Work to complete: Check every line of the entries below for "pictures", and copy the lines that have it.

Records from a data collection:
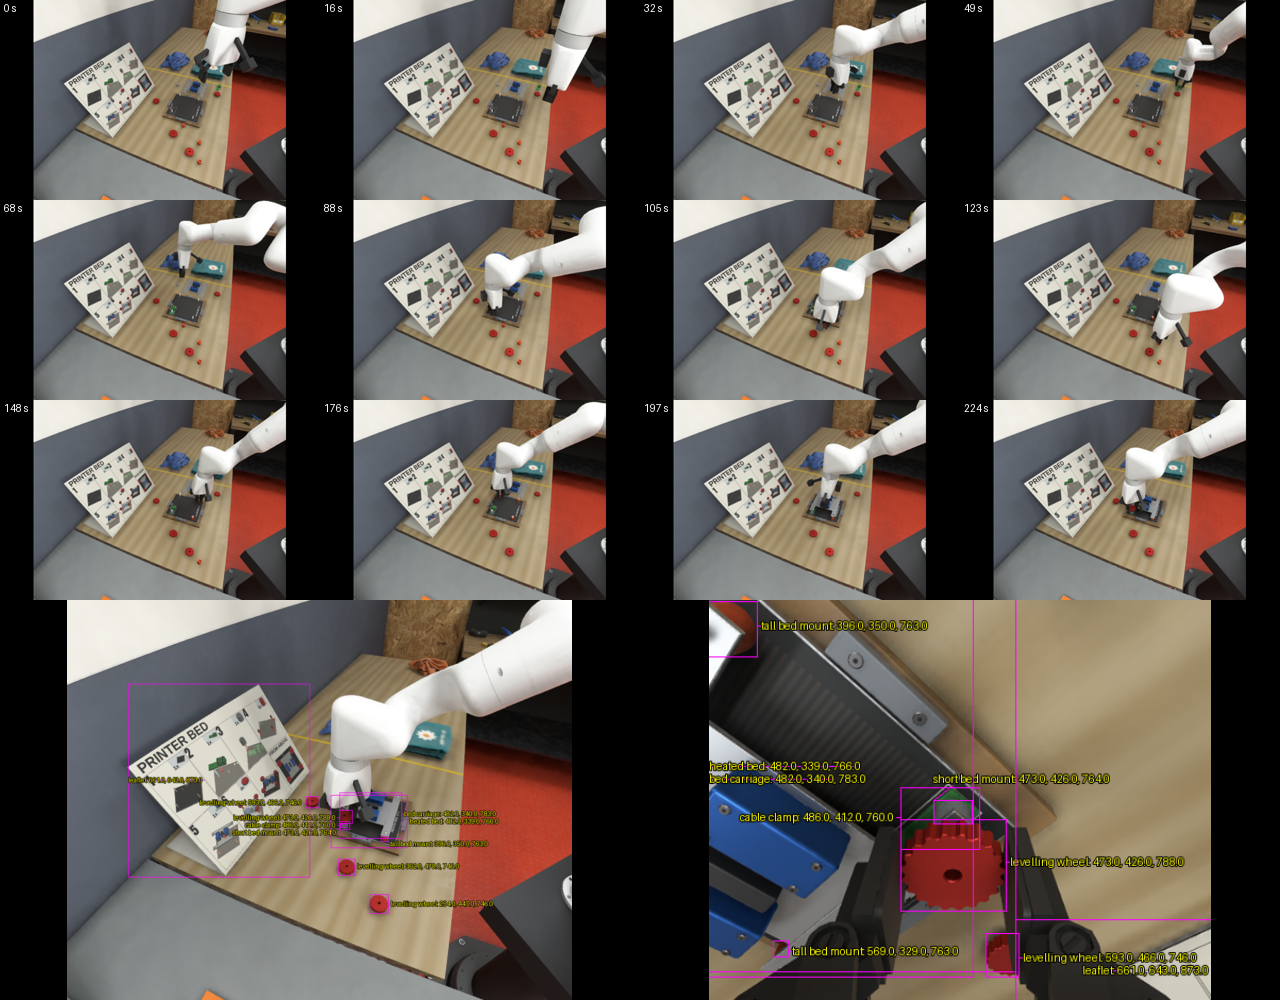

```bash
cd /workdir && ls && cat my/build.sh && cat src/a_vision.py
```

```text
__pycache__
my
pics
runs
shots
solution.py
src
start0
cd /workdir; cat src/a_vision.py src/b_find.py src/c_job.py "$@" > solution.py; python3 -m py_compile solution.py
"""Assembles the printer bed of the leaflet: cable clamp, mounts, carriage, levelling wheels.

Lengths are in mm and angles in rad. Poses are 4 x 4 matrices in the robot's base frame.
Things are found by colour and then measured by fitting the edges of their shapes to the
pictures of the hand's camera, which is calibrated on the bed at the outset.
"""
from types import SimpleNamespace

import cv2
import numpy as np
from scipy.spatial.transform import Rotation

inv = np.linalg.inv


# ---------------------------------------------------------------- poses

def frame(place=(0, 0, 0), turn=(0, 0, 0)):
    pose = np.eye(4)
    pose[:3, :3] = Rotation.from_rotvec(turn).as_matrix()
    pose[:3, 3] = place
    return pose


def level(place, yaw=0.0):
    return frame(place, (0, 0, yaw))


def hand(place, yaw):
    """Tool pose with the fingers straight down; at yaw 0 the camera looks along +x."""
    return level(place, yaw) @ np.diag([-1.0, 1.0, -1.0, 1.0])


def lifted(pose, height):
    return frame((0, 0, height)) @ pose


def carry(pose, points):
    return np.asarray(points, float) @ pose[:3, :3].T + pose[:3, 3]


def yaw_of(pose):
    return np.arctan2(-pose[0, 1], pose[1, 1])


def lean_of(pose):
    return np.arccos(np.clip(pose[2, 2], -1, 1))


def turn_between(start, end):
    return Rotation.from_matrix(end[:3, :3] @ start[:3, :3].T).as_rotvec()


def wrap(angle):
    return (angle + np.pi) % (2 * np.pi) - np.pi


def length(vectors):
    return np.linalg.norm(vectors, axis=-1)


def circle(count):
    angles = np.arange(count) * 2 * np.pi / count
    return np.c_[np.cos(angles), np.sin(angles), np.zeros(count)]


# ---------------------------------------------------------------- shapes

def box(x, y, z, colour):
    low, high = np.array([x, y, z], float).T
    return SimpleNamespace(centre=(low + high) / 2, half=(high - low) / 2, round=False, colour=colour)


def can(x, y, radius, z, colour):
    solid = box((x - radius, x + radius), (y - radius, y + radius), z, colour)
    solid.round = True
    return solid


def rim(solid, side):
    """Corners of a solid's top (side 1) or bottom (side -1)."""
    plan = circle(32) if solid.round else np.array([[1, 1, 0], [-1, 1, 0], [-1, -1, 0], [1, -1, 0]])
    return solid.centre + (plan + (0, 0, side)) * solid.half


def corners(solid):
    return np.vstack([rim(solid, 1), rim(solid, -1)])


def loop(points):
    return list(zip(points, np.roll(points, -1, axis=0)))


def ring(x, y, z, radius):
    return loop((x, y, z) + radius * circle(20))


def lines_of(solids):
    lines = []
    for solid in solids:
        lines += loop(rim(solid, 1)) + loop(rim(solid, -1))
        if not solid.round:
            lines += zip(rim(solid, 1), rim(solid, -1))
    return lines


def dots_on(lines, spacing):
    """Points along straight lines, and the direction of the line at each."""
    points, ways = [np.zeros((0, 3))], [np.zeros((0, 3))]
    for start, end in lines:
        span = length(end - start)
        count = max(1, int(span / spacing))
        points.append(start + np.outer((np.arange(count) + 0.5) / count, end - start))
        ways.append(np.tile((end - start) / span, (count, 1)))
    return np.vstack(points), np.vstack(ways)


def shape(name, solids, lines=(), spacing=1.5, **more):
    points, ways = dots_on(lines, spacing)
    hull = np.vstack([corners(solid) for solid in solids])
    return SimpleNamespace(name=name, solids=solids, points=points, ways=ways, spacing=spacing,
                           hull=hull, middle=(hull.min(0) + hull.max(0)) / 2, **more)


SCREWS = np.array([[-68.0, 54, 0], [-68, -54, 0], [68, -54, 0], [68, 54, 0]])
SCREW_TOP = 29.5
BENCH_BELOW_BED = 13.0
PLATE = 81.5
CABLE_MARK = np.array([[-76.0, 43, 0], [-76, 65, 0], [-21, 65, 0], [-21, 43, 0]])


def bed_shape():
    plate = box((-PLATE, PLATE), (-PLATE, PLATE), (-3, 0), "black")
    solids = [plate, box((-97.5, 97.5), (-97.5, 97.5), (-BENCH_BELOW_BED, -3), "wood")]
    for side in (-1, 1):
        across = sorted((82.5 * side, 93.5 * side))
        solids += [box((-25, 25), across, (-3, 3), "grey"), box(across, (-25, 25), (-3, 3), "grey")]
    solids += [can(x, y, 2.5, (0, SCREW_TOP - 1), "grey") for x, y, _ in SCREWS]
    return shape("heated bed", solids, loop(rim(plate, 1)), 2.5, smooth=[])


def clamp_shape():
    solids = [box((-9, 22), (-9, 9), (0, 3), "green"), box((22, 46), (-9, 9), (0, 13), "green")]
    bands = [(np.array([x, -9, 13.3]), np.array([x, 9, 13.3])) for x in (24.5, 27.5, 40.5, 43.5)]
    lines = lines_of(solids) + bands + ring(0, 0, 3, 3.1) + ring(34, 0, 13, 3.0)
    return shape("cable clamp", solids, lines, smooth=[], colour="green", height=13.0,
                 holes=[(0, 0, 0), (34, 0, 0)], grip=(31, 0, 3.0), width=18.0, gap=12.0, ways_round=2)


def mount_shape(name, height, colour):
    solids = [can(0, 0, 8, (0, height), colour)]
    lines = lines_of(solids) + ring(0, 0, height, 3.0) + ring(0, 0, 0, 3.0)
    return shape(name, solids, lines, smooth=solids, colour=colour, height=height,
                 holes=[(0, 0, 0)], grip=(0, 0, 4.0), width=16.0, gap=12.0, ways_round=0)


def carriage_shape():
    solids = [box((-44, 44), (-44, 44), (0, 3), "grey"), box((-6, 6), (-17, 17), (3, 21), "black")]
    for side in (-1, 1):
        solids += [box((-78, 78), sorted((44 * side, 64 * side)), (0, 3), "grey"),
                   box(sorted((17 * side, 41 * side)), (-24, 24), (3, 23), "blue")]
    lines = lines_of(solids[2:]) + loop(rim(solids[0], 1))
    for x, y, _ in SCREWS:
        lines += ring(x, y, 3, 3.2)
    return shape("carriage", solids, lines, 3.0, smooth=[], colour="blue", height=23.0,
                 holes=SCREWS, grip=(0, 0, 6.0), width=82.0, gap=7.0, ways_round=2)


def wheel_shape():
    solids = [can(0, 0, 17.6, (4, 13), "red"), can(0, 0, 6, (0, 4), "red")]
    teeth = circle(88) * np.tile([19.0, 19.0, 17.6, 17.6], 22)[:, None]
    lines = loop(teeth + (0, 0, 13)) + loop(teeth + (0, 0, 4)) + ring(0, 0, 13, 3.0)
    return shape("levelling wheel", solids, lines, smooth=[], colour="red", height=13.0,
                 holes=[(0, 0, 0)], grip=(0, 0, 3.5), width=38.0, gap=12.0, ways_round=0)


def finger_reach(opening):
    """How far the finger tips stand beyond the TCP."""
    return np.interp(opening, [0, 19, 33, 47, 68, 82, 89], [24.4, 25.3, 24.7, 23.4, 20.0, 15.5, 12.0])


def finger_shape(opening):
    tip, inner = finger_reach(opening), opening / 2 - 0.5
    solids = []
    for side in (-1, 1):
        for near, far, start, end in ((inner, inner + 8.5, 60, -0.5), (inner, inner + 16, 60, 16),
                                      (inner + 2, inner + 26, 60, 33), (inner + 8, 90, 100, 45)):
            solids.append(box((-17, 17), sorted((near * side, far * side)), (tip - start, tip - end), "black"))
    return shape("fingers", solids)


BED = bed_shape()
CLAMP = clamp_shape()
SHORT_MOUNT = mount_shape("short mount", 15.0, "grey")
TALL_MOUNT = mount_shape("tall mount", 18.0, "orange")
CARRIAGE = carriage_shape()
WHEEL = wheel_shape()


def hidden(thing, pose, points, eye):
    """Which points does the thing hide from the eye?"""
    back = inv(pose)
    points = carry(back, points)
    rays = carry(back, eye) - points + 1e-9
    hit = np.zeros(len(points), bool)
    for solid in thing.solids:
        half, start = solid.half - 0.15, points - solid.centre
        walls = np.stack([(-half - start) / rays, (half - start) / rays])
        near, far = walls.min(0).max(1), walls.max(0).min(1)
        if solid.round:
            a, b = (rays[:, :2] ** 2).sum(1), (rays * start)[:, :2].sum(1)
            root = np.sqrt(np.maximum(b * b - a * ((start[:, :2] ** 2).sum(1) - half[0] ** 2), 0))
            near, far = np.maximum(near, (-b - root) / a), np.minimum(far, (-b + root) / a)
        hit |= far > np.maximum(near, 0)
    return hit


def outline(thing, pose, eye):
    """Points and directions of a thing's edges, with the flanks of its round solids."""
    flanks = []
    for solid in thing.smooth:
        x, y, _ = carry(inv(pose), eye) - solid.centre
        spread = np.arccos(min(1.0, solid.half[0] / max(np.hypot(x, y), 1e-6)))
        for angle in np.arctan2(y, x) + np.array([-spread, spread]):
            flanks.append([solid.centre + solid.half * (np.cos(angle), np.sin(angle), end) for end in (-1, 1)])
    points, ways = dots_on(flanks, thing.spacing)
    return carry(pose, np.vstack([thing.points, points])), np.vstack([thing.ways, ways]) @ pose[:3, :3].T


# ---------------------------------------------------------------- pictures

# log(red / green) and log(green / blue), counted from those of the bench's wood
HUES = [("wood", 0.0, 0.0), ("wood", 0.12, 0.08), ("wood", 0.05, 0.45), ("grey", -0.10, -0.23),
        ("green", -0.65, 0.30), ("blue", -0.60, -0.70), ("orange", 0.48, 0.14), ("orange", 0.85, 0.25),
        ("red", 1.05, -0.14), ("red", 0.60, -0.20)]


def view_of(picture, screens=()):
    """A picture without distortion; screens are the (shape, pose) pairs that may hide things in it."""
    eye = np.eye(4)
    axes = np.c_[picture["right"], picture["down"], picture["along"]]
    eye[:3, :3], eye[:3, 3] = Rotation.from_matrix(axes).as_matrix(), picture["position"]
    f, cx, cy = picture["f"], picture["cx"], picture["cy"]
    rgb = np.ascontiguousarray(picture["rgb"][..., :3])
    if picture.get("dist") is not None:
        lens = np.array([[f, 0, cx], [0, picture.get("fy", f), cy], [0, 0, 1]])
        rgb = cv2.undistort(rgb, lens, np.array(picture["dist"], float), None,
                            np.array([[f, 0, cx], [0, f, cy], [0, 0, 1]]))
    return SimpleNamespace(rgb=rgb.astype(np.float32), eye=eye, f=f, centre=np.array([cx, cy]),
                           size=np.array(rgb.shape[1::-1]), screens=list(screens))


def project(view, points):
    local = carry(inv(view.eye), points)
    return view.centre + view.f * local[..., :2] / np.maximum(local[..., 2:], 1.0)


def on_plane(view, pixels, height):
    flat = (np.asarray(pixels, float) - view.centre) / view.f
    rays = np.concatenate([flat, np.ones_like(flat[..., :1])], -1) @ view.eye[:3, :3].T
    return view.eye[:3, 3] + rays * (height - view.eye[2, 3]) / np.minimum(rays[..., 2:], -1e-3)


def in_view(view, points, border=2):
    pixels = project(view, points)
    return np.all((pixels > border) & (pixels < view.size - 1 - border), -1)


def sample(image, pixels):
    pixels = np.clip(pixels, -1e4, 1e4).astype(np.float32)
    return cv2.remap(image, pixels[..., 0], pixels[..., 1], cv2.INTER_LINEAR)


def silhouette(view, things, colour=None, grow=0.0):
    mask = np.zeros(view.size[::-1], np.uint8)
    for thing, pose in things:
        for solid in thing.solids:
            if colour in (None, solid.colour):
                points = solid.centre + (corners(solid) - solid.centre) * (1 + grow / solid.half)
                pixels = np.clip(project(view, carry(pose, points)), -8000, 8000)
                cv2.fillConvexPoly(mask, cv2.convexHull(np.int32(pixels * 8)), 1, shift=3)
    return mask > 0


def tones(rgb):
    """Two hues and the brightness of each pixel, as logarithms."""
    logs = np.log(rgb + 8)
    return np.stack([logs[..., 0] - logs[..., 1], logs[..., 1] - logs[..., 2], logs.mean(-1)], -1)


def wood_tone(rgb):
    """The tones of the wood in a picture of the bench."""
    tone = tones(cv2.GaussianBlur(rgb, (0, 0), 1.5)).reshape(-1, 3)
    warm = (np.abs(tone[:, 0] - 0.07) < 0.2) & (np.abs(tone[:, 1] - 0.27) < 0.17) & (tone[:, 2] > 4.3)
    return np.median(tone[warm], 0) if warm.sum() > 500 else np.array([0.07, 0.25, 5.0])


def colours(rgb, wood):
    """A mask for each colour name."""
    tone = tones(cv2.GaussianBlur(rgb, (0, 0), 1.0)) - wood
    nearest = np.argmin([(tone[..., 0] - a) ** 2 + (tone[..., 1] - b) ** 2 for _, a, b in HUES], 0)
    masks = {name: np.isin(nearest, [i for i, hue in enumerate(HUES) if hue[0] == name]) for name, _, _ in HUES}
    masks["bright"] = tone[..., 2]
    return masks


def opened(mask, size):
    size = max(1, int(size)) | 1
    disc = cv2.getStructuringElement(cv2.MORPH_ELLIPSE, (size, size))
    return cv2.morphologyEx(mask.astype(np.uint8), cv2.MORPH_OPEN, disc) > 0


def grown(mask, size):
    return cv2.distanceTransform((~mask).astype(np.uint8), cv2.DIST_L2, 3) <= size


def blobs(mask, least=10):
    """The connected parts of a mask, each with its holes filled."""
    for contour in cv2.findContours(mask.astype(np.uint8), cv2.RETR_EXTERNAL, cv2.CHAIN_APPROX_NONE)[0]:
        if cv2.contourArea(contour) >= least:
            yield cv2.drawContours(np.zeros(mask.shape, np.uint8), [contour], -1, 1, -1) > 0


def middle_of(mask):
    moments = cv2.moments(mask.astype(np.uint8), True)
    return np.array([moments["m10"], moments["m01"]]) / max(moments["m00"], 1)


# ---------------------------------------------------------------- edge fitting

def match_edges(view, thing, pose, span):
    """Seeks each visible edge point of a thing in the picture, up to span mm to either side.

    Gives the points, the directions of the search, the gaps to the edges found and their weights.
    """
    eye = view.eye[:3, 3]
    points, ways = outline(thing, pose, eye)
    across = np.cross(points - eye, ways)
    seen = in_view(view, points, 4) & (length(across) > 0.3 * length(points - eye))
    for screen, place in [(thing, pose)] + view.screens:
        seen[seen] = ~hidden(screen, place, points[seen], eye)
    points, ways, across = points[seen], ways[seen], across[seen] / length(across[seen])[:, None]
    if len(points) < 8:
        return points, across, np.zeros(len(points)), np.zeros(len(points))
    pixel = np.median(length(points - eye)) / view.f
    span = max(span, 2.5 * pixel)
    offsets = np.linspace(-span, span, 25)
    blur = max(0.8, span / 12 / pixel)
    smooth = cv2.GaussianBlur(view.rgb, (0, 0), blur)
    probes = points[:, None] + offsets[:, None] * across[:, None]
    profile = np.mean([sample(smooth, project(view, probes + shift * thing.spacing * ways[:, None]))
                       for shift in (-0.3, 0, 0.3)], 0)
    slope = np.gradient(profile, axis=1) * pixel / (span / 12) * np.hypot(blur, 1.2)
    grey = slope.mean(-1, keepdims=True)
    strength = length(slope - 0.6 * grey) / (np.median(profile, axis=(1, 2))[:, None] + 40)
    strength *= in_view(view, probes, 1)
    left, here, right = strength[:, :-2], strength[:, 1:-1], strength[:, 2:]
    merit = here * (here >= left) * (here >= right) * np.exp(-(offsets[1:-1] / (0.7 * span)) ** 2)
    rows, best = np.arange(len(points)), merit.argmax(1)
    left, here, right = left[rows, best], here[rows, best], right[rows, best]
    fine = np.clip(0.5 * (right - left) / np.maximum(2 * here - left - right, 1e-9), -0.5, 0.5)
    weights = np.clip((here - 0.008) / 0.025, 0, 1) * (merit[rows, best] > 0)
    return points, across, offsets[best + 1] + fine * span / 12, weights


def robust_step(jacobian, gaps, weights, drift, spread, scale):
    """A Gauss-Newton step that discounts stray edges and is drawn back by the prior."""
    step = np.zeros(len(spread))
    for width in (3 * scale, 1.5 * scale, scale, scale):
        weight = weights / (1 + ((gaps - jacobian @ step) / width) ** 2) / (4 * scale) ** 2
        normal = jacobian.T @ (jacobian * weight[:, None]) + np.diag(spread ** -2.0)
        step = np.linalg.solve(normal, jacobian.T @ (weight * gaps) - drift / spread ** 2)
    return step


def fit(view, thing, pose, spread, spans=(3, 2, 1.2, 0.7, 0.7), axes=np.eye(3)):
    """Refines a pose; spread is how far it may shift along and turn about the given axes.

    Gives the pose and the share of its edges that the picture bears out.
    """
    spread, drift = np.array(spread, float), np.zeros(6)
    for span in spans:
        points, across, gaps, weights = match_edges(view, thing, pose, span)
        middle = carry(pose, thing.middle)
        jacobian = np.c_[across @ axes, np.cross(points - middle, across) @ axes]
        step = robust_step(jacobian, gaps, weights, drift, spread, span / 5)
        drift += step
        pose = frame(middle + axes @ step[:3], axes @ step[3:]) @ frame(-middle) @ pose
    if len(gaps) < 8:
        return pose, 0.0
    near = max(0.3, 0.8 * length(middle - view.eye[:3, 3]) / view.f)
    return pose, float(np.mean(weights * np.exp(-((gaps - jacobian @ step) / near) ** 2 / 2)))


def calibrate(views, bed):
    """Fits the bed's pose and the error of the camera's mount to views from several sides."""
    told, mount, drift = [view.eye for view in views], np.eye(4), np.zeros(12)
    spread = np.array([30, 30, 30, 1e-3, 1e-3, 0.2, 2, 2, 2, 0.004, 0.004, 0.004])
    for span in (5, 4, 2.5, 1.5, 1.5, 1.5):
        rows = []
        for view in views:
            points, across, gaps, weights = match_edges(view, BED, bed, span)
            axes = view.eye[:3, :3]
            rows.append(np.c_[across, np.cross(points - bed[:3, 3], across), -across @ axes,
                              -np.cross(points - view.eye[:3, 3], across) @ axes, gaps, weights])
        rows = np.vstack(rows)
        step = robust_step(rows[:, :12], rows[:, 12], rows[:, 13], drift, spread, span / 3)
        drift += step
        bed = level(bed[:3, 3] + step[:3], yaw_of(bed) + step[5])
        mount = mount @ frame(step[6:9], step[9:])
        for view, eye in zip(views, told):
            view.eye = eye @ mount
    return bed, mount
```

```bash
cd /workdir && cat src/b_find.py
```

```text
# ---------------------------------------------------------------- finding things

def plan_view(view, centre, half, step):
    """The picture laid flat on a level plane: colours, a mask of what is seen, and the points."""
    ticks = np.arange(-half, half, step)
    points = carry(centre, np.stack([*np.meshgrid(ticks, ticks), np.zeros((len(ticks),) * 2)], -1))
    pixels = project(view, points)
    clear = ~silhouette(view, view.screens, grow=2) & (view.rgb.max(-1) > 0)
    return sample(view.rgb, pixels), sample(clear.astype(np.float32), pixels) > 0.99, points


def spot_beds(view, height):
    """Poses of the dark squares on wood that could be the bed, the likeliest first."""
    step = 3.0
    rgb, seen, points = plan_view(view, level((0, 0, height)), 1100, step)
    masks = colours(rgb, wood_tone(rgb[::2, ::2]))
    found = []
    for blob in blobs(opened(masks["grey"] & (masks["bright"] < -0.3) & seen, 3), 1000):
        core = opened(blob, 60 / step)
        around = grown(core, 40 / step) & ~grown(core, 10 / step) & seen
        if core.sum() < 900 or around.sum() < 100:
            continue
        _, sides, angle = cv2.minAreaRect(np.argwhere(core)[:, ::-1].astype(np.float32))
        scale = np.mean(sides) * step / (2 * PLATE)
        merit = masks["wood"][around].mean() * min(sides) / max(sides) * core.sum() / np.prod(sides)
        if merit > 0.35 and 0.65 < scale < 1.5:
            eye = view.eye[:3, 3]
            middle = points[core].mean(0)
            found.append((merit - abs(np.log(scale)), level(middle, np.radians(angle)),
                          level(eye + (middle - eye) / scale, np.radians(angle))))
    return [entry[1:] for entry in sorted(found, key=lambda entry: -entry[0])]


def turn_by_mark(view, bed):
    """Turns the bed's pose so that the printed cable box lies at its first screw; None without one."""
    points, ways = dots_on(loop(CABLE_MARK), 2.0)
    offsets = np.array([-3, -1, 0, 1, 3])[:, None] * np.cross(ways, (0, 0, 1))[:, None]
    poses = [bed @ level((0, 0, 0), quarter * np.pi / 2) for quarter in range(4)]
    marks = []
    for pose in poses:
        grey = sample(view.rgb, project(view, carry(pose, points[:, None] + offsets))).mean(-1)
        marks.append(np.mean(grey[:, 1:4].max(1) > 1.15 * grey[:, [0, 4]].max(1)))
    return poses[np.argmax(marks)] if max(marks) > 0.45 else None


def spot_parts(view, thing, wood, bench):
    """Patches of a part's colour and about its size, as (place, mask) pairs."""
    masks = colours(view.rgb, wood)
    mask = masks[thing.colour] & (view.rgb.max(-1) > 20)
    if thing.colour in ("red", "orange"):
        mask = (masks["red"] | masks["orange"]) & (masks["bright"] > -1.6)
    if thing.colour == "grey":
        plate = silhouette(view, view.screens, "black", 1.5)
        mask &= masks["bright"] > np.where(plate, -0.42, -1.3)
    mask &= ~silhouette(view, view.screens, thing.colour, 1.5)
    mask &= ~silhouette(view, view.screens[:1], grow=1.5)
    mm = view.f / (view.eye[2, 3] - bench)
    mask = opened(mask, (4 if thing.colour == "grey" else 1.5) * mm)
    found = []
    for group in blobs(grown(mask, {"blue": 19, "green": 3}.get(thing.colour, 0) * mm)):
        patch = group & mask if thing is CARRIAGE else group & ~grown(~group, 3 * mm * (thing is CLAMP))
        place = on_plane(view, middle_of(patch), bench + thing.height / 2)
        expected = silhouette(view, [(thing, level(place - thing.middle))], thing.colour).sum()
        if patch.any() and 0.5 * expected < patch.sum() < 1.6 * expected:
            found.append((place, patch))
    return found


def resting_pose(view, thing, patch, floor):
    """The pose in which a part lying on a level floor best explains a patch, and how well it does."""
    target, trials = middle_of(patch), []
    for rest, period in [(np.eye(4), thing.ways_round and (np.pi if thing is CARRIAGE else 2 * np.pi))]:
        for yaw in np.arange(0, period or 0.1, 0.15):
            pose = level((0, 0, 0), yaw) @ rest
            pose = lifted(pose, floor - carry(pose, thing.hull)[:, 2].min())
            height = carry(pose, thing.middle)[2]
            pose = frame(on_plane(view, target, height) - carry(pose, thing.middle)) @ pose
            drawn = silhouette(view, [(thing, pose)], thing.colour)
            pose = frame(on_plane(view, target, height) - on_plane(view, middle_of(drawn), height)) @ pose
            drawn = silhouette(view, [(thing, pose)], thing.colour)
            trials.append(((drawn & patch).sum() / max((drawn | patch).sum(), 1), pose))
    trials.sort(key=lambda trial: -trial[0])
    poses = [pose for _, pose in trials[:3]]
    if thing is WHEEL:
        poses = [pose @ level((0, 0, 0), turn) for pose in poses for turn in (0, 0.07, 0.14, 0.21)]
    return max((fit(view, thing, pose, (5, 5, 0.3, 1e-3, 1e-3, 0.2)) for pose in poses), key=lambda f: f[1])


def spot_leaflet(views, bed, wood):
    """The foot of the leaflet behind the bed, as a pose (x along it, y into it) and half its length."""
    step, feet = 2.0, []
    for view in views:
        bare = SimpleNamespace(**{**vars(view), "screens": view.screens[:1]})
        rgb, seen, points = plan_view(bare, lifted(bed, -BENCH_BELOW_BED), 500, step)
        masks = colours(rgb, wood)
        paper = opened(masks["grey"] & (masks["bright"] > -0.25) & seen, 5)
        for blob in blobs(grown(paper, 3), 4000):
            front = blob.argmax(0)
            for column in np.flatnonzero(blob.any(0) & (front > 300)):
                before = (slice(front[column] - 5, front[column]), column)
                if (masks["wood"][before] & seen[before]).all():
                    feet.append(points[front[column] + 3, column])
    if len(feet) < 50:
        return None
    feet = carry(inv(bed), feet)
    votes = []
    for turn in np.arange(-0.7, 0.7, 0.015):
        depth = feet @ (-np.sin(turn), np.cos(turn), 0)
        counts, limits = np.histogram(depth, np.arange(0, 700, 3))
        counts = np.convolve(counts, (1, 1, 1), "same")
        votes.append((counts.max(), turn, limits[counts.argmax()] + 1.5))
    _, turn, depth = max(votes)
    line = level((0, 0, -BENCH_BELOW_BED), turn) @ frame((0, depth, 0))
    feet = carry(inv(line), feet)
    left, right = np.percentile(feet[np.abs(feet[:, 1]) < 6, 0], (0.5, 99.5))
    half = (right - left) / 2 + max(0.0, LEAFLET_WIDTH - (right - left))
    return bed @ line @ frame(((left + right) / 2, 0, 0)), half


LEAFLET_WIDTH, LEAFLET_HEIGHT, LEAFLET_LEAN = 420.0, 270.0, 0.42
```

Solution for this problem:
pictures of the hand's camera, which is calibrated on the bed at the outset.
# ---------------------------------------------------------------- pictures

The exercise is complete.